Bavaria: Landtag SPD calls for wheel law – Bavaria

The Landtag SPD is calling for its own Bavarian cycling law. The goal behind this is to increase the share of cycling in the total traffic volume to 30 percent by 2030. To this end, investments in cycle paths are to be increased and accelerated, and there is to be a separate demand plan for cycle superhighways. Municipalities should be given more support in expanding cycling. The current speed of the state government is not enough for the SPD.

The Greens also want to submit a similar bill soon. “The bike has enormous potential, the prerequisites are safe cycle paths and good parking facilities. Examples such as Copenhagen show that,” said the spokesman for mobility for the Greens in the Landtag, Markus Büchler. The initiative is to be debated in the state parliament on November 23. “We have to significantly improve cycling in Bavaria. It has to become so attractive that more people choose to cycle on a daily basis,” said SPD traffic expert Inge Aures of the German press agency in Munich. Bavaria has to ignite the turbo when it comes to cycling. “The climate change can only succeed with a good network of cycle paths. Bavaria has a lot of catching up to do here.”
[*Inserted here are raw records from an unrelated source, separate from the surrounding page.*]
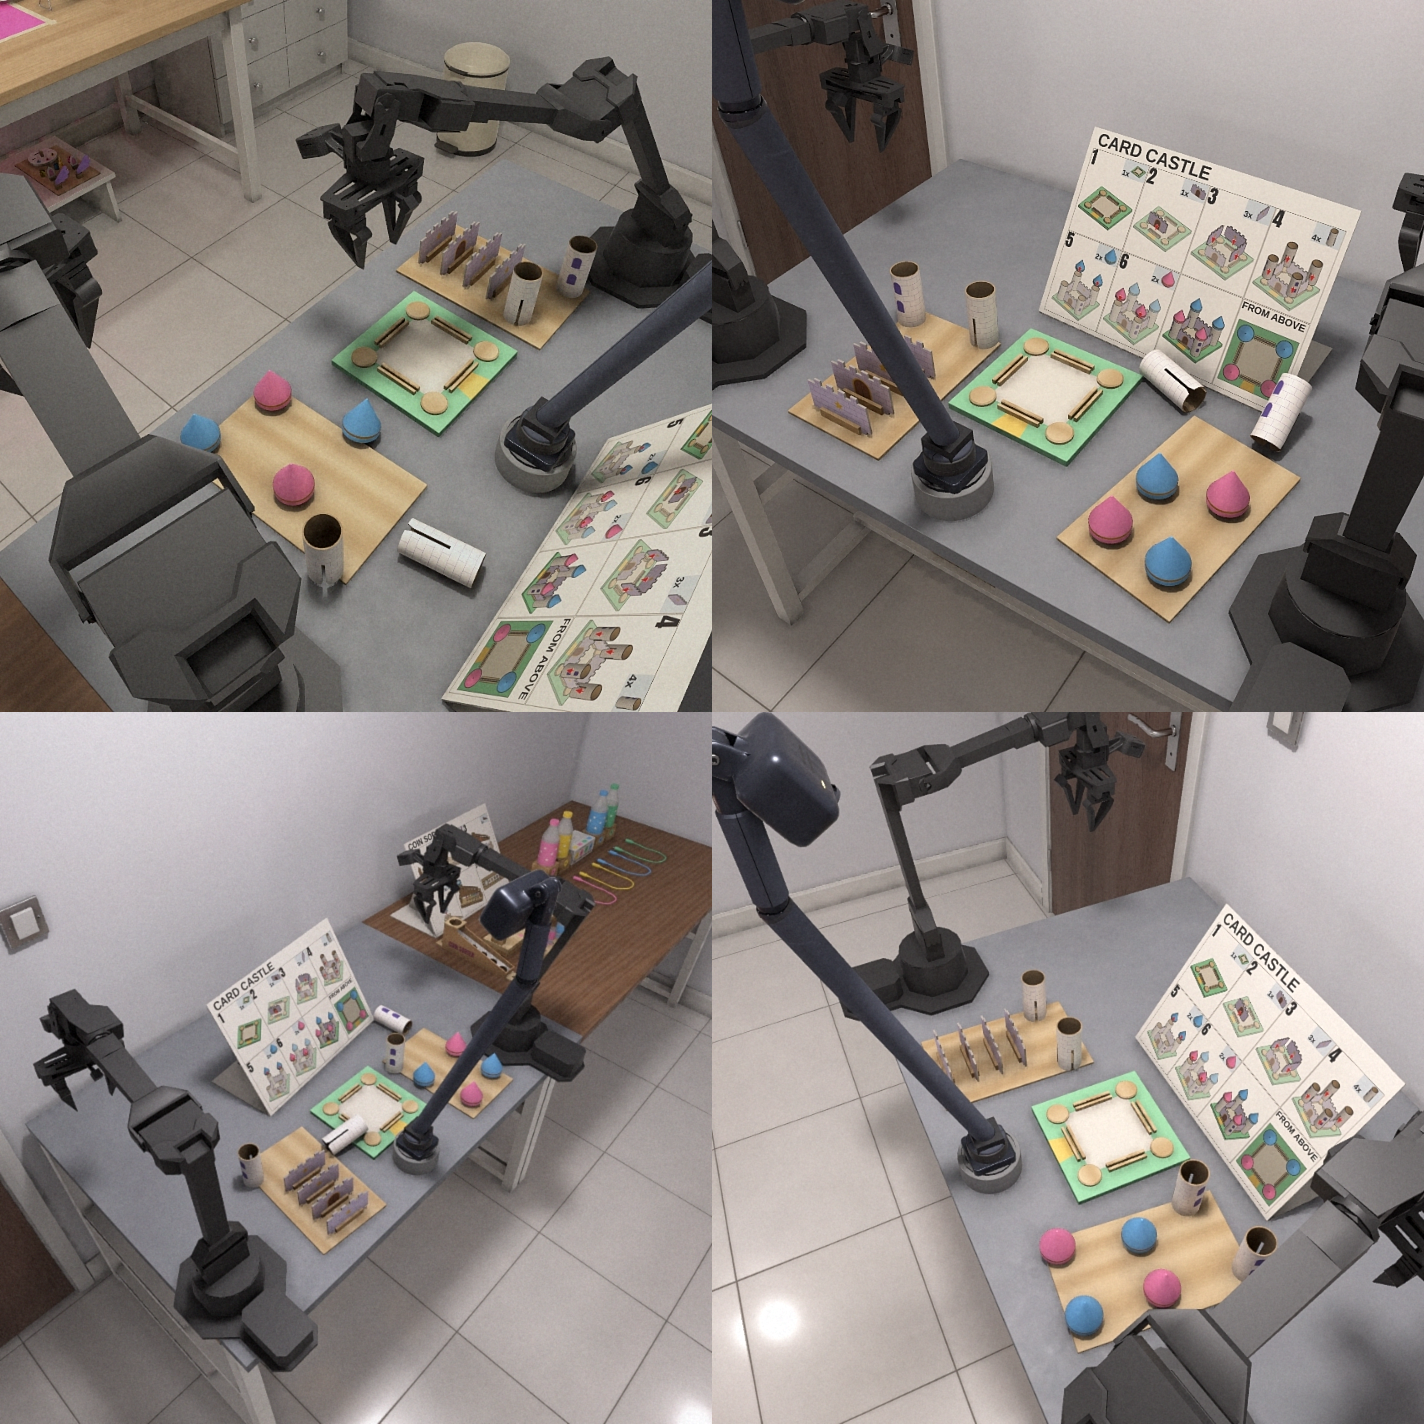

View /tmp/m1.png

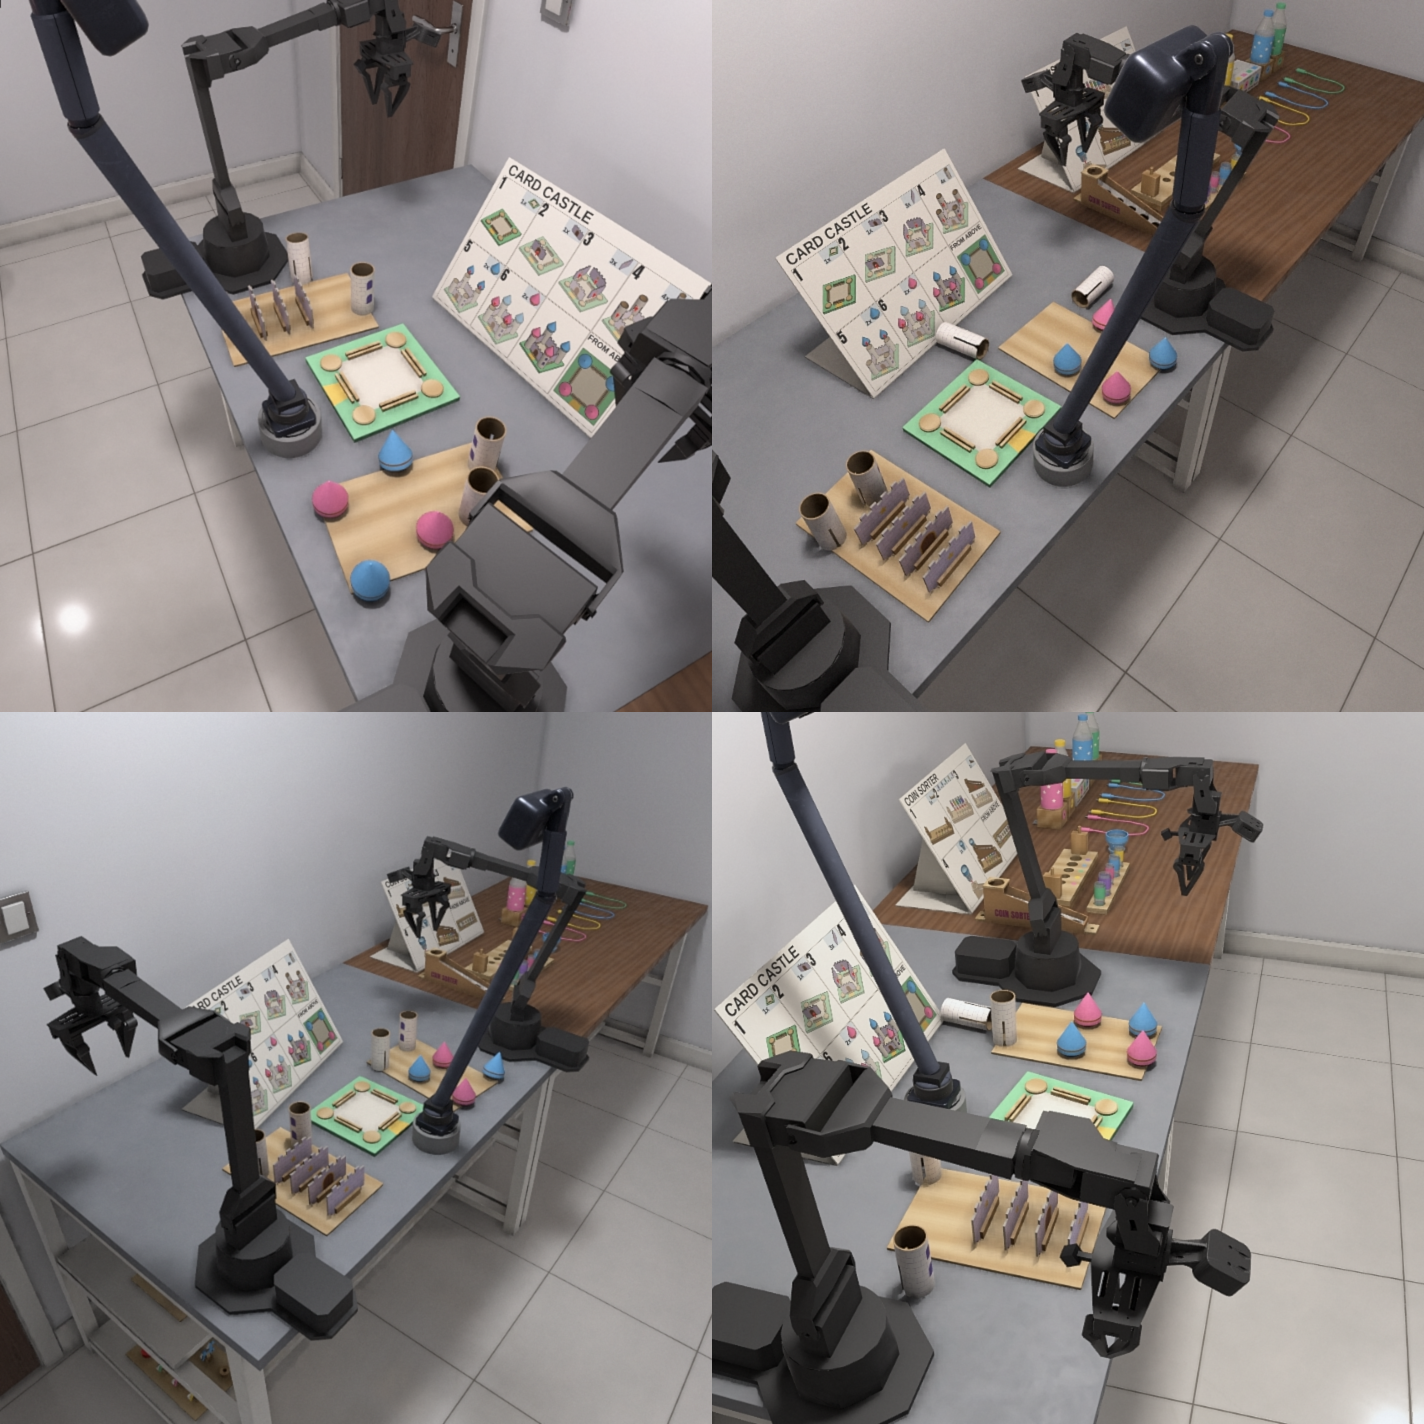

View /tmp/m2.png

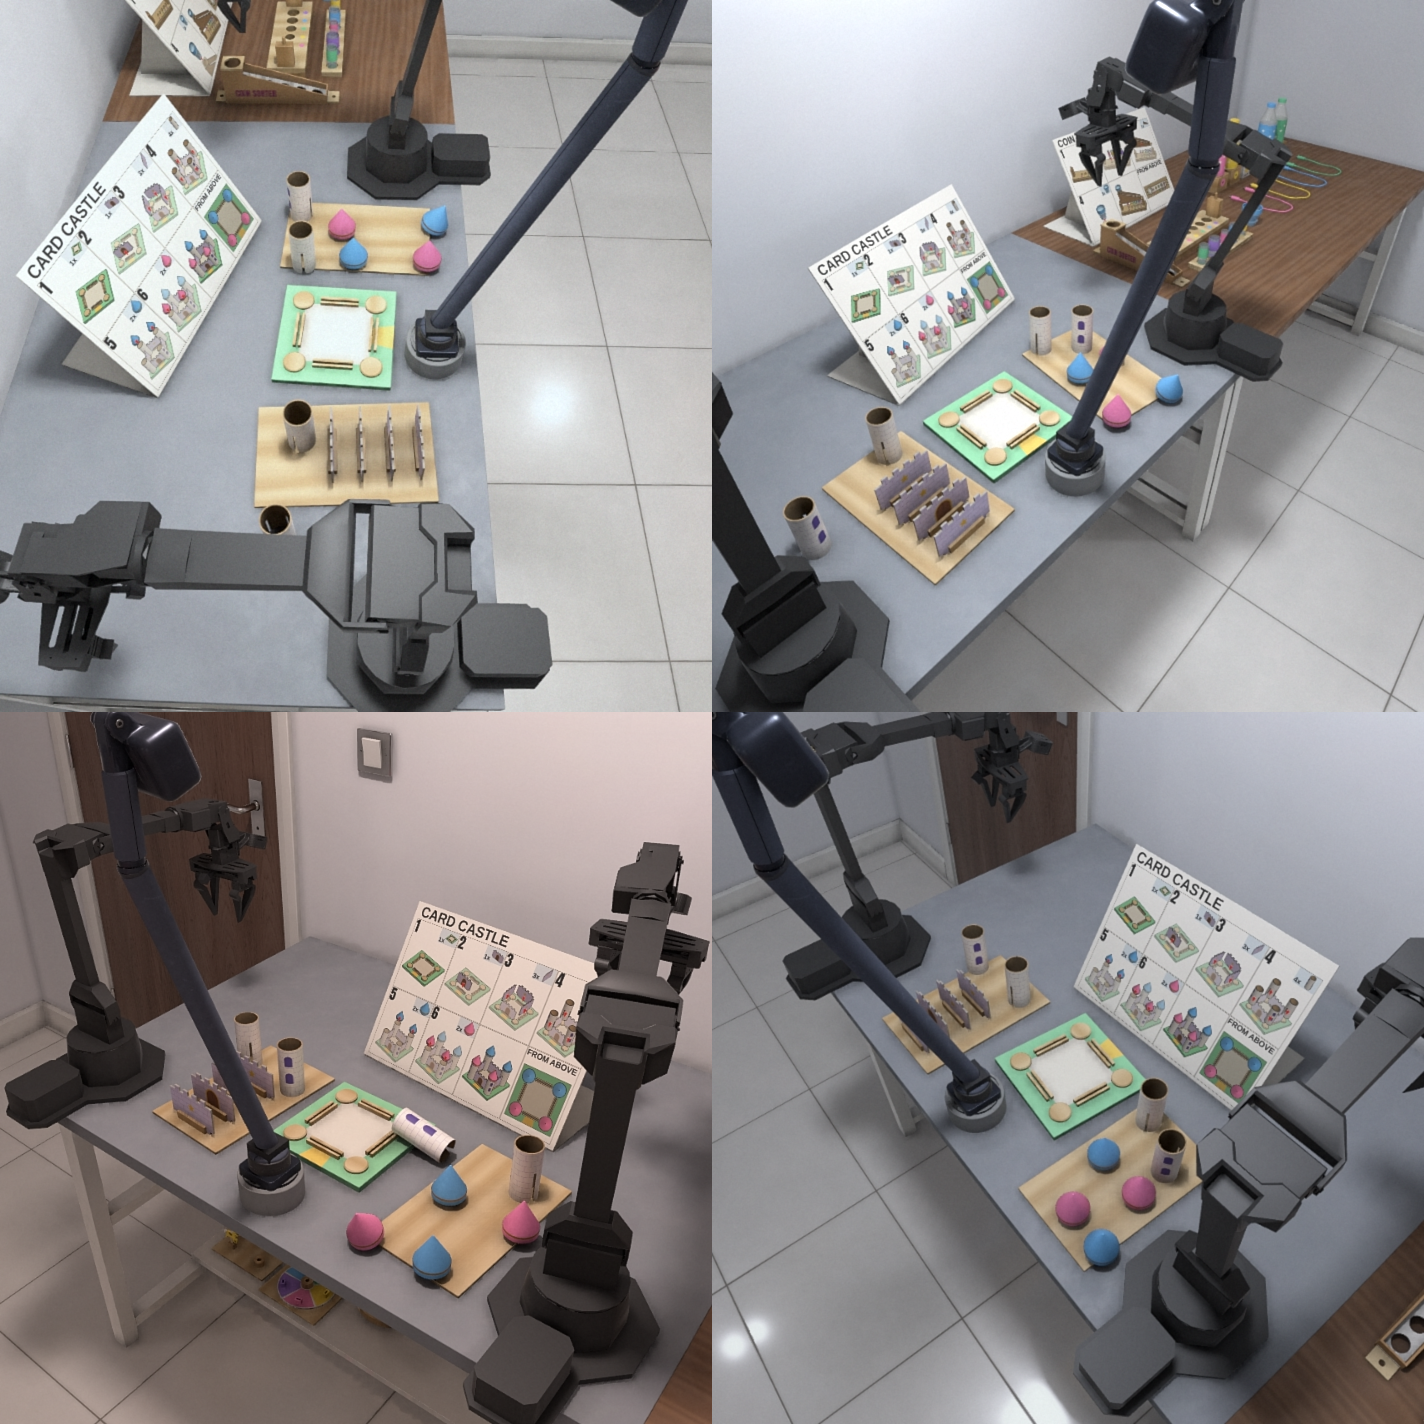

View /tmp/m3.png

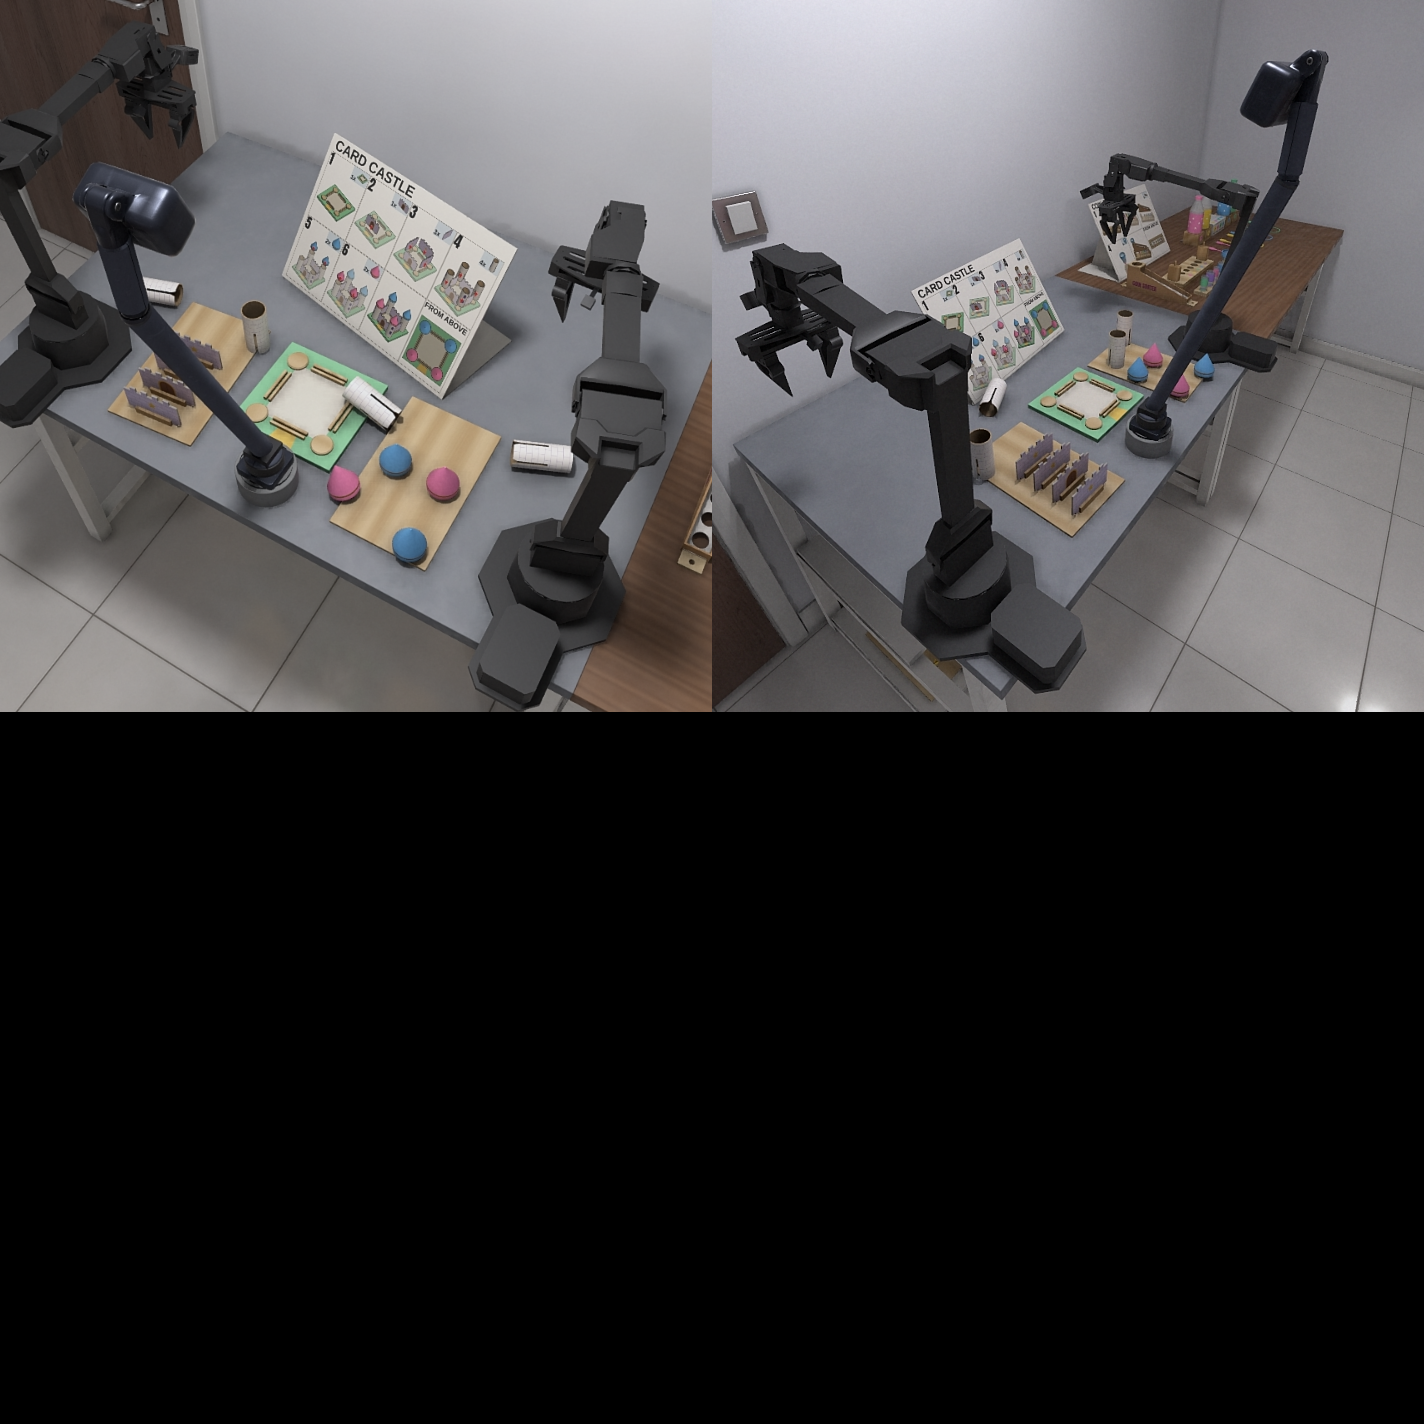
In 2017, the state government set the goal of increasing the share of cycling in total traffic volume from ten to 20 percent by 2025. However, Aures called the previous balance of the Bavarian cycling program disappointing. She refers to the answers of the Ministry of Construction and Transport to a written question: According to this, only 323 kilometers of cycle paths on state roads and federal roads in Bavaria have been added in the past three years – of which only 220 kilometers on state roads. Not a kilometer of the announced cycle superhighways has yet been built, and all projects are still in the planning phase. Of the 14,500 kilometers of state roads, only 4,050 kilometers have so far been equipped with cycle paths.

Concept for car-free city centers required

“The state government has only built 220 kilometers of new cycle paths on its roads in three years,” criticized Aures. Cycle superhighways have not yet been implemented at all, despite planning since 2015, and there is a lack of parking spaces for bicycles everywhere. “That is a meager record. We as legislators now have to make clear guidelines in order to accelerate the expansion,” she demanded. That is why the SPD was the first parliamentary group to submit a draft of its own Bavarian wheel law. Now the state parliament is called upon.

In several parallel applications, the SPD also calls for several competence and advice centers across Bavaria for planning and promoting cycle path construction. And it requires the state government to develop and tender a concept for the introduction of a car-free inner city in seven model cities (one for each administrative district). “We need a funding program here in order to pursue this innovative approach, which has already been successfully implemented abroad,” she said. “In this way we ensure good air and less noise in our beautiful inner cities, which can also attract more tourists as a result.”

In their design, the Greens also want cycle superhighways based on the models of Baden-Württemberg and North Rhine-Westphalia and the legal anchoring of the priority of pedestrian and bicycle traffic as well as public transport in traffic planning. There should be a traffic-calmed zone in front of schools, a state agency should support the more than 2000 municipalities in the Free State, for example, with the planning of their cycling concepts.